Les salles d’attente de la gare je ne les fréquente pas puisque la (dé)raison d’être de ma présence en ce lieu ne se réduit jamais à la perspective d’un train. Mais, à supposer que je rentre un jour dans le rang des usagères ordinaires, ma carte escapade ne m’ouvrira pas leur saint des saints : le salon « Grands Voyageurs » qui dispense à ceux-là, exclusivement, ses honneurs et aménités. Avec obséquiosité, du moins vu, au dérobé, de l’extérieur : le salon ne s’ouvre sur l’accès latéral Commandant Mouchotte qu’au moyen de meurtrières horizontales vitrées sécurité. Pour la tranquillité et l’entre soi de ceux à l’intérieur. Je respecte la distance de courtoisie (comme au guichet de la Poste) et ne colle pas l’objectif de l’appareil photo sur un rai ajouré. Sans faire de paranoïa excessive, escapade et Grand Voyageur, c’est un peu torchon et serviette. Je me demande pourtant si mon entreprise d’écriture ne justifierait pas l’obtention d’un mot de passe dérogatoire, au moins à usage anthropologique. Je ne cherche pas à me faire plaindre, mais dans la gare, je n’ai pas forcément tous les atouts dans mon jeu.
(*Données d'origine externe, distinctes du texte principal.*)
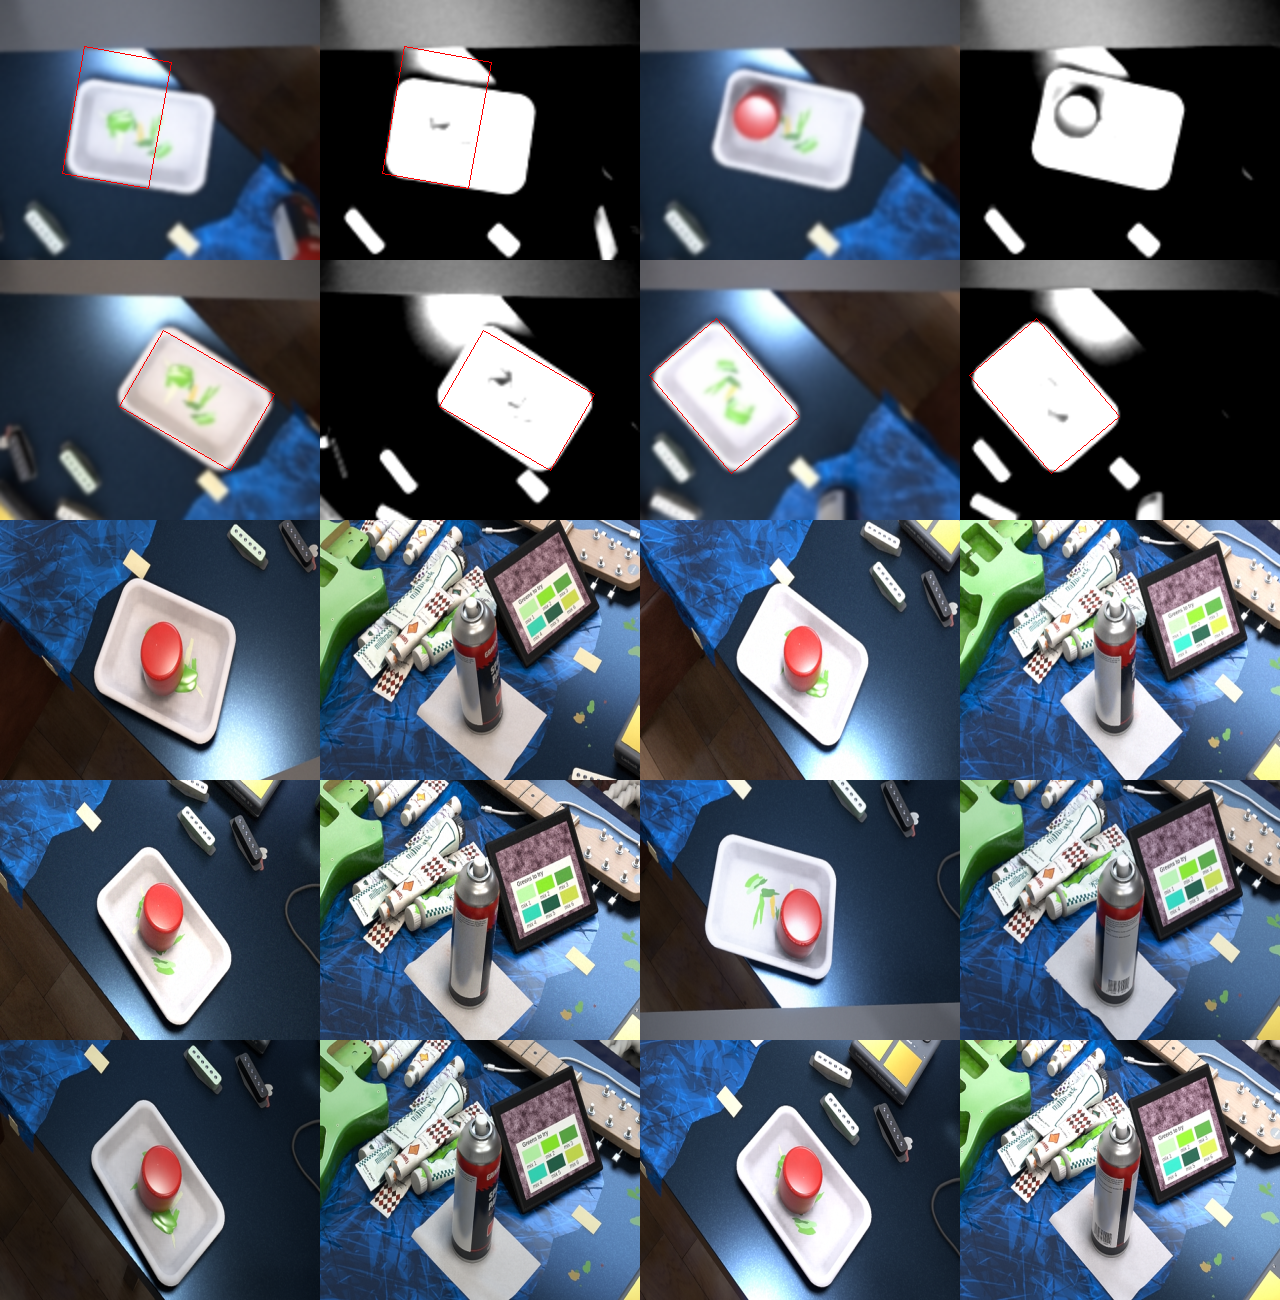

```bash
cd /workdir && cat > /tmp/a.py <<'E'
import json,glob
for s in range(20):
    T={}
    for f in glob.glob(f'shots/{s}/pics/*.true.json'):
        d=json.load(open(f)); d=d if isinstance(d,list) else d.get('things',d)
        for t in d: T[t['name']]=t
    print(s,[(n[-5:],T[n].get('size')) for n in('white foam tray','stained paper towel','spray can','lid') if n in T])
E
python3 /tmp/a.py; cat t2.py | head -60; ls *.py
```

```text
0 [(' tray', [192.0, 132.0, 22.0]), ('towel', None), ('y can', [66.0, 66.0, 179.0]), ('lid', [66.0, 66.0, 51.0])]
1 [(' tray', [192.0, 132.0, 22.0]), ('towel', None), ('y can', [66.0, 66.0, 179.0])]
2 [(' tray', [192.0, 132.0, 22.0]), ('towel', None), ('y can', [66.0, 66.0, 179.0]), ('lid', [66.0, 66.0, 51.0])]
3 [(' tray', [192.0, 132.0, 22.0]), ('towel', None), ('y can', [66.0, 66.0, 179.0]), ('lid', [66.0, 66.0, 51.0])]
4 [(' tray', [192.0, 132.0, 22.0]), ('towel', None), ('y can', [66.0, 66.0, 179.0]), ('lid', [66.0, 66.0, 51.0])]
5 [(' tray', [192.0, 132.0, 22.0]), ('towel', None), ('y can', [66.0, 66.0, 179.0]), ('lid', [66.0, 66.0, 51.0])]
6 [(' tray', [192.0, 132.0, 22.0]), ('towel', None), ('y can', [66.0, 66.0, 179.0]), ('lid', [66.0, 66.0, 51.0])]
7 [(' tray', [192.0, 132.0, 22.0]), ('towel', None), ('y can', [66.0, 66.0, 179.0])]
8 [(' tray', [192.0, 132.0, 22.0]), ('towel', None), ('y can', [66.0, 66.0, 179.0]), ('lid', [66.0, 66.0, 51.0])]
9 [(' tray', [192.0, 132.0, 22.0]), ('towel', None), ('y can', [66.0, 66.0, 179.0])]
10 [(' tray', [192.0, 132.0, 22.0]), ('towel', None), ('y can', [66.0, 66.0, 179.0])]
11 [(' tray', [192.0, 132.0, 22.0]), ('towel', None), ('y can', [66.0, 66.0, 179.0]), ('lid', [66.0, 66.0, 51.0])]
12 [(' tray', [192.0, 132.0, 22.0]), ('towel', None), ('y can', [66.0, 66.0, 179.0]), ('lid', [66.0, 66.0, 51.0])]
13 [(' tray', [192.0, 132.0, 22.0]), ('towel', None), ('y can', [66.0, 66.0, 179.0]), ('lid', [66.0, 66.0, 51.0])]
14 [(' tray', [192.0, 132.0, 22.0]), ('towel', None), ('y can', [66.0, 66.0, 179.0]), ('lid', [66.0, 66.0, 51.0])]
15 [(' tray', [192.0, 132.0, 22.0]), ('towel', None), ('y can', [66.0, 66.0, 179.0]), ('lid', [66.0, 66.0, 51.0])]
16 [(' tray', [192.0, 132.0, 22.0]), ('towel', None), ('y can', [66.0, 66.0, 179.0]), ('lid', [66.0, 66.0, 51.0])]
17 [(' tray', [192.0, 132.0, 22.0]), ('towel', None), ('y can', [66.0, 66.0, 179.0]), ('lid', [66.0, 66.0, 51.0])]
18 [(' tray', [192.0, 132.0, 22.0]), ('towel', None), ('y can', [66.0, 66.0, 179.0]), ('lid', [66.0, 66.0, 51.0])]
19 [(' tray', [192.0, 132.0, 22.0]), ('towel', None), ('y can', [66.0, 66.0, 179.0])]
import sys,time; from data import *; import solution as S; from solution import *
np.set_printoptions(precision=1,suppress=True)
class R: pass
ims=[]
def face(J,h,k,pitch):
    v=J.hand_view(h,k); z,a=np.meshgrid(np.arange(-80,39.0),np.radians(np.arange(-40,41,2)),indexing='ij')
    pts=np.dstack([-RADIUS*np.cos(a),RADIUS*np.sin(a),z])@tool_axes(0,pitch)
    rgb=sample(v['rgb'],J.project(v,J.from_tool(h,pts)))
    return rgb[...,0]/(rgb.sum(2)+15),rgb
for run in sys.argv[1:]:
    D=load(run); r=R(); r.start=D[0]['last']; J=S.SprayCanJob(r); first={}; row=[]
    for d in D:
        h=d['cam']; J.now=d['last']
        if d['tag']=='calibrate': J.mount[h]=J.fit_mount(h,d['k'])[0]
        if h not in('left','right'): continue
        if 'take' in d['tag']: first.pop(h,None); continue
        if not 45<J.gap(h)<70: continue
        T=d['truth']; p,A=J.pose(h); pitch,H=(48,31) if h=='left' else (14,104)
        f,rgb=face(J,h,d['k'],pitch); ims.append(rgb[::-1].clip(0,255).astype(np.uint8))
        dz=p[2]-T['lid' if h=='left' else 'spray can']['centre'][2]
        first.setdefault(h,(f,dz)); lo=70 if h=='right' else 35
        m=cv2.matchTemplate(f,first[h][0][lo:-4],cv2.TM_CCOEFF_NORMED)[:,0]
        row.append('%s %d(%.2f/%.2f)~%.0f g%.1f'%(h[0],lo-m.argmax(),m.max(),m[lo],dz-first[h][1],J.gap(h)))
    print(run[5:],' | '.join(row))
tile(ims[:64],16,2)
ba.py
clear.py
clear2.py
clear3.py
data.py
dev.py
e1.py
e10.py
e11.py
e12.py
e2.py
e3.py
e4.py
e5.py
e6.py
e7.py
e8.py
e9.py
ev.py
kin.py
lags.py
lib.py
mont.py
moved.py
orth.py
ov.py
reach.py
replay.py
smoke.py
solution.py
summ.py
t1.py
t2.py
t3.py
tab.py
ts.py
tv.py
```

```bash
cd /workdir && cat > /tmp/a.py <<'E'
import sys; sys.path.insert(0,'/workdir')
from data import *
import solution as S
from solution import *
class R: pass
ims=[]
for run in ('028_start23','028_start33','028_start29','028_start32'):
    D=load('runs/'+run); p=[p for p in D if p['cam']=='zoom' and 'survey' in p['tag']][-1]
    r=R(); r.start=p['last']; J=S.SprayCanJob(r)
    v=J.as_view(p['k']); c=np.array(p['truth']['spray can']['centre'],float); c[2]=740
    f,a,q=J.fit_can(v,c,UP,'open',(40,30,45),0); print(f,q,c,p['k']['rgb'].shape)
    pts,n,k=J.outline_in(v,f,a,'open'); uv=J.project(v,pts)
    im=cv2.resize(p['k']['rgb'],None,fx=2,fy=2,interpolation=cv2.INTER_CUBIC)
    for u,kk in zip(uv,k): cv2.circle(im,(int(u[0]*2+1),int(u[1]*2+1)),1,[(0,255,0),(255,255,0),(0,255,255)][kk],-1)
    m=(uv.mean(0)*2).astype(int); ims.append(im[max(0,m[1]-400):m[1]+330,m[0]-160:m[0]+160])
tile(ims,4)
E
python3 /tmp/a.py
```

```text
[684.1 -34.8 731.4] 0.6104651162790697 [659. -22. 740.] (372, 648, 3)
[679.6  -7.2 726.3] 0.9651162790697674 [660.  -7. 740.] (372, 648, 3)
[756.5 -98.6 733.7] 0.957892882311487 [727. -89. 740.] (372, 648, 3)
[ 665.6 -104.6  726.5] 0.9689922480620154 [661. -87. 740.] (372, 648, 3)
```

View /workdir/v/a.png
Dans mon bureau au dessus des voies, je ne voyais pas le temps passer. Tout d’un coup, il pouvait être 7 heures du soir, voire plus tard encore, et je devais me sauver : les courses, la cuisine. Je n’étais jamais restée aussi tardivement dans aucun des bureaux par lesquels j’étais passée. Et je n’en rentrais pas fatiguée. La gare, le bureau, le jardin et moi, nous formions un écosystème. J’étais bien et je n’étais pas la seule : nous étions tous bien ensemble au dessus de la gare Pasteur, tous angles arrondis, sur les voies 1 à 9 ; nos fenêtres côté jardin. Même les chargés de mission que leur archéologie familiale ne scotchait pas, comme la mienne, à la gare, vivaient avec elle en parfaite harmonie, recourant à ses nombreux services – intrinsèquement ferroviaires ou adventices – autant que de besoin. Qui descendait acheter le journal ; qui des cigarettes ; qui un billet de train ; qui un sandwich si vraiment pas le temps d’aller plus loin ; qui y garait sa voiture un jour exceptionnel nécessitant une voiture (par exemple pour y transporter du matériel et des provisions de pique-nique). Et toujours proposer aux autres d’en profiter : se rendre mutuellement service et avec la gare. J’ai beaucoup aimé cette vie-là, mon petit éco-système dans notre symbiose générale.